Based on your starting amount of metal (0.052g) , the net ionic equation of the reaction (Mg(s) + 2H+ (aq) —> Mg2+(aq) + H2 (g)) , and the amount of H2 (g) produced (0.001277 moles), calculate the average percent yield of H2 in your reaction
To calculate the average percent yield of H2 in your reaction, we first need to determine the maximum amount of H2 that could have been produced, which is based on the stoichiometry of the reaction.
From the balanced net ionic equation: Mg(s) + 2H+(aq) → Mg2+(aq) + H2(g), we can see that 1 mole of Mg reacts with 2 moles of H+ to produce 1 mole of H2.
Based on the given starting amount of metal (0.052g), we need to convert this to moles of Mg.
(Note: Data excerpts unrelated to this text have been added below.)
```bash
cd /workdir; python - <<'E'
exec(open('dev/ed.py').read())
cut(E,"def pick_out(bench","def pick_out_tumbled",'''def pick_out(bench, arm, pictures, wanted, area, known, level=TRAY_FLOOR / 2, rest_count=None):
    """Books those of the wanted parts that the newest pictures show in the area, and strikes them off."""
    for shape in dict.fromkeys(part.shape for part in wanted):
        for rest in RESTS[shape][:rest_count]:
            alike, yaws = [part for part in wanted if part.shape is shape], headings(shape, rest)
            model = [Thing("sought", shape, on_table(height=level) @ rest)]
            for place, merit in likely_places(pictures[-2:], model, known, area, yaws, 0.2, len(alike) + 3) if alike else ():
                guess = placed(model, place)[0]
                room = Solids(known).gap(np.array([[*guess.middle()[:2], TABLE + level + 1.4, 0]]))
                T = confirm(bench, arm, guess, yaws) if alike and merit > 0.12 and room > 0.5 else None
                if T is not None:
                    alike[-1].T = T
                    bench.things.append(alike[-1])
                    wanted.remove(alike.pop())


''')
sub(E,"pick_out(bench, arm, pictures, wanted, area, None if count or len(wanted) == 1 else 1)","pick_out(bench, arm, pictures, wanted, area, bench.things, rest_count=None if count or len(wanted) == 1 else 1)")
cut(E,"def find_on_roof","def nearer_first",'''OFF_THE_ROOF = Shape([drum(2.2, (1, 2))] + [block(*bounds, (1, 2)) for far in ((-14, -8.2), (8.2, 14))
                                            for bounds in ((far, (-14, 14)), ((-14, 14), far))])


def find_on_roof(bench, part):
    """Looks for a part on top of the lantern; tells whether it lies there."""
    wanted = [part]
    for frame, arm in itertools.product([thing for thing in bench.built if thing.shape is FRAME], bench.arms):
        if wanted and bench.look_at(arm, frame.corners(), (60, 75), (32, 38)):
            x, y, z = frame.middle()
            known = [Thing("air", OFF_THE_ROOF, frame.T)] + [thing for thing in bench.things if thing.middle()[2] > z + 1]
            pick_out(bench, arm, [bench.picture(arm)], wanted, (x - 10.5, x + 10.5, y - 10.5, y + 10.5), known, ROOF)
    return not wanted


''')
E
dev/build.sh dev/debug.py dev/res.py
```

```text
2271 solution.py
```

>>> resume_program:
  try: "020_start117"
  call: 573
The molar mass of Mg is 24.31 g/mol.
Moles of Mg = 0.052g / 24.31 g/mol = 0.002138 moles of Mg
From the stoichiometry of the reaction, we can determine the maximum amount of H2 that could be produced, which is 0.002138 moles of Mg multiplied by the mole ratio of H2 to Mg, which is 1:2.
Maximum moles of H2 = 0.002138 moles of Mg * (1 mole of H2 / 1 mole of Mg) = 0.002138 moles of H2
Given that the amount of H2(g) produced in the reaction is 0.001277 moles, we can now calculate the percent yield.
Percent yield = (actual yield / theoretical yield) × 100
Percent yield = (0.001277 moles of H2 / 0.002138 moles of H2) × 100 = 59.78%
Therefore, the average percent yield of H2 in your reaction is approximately 59.78%.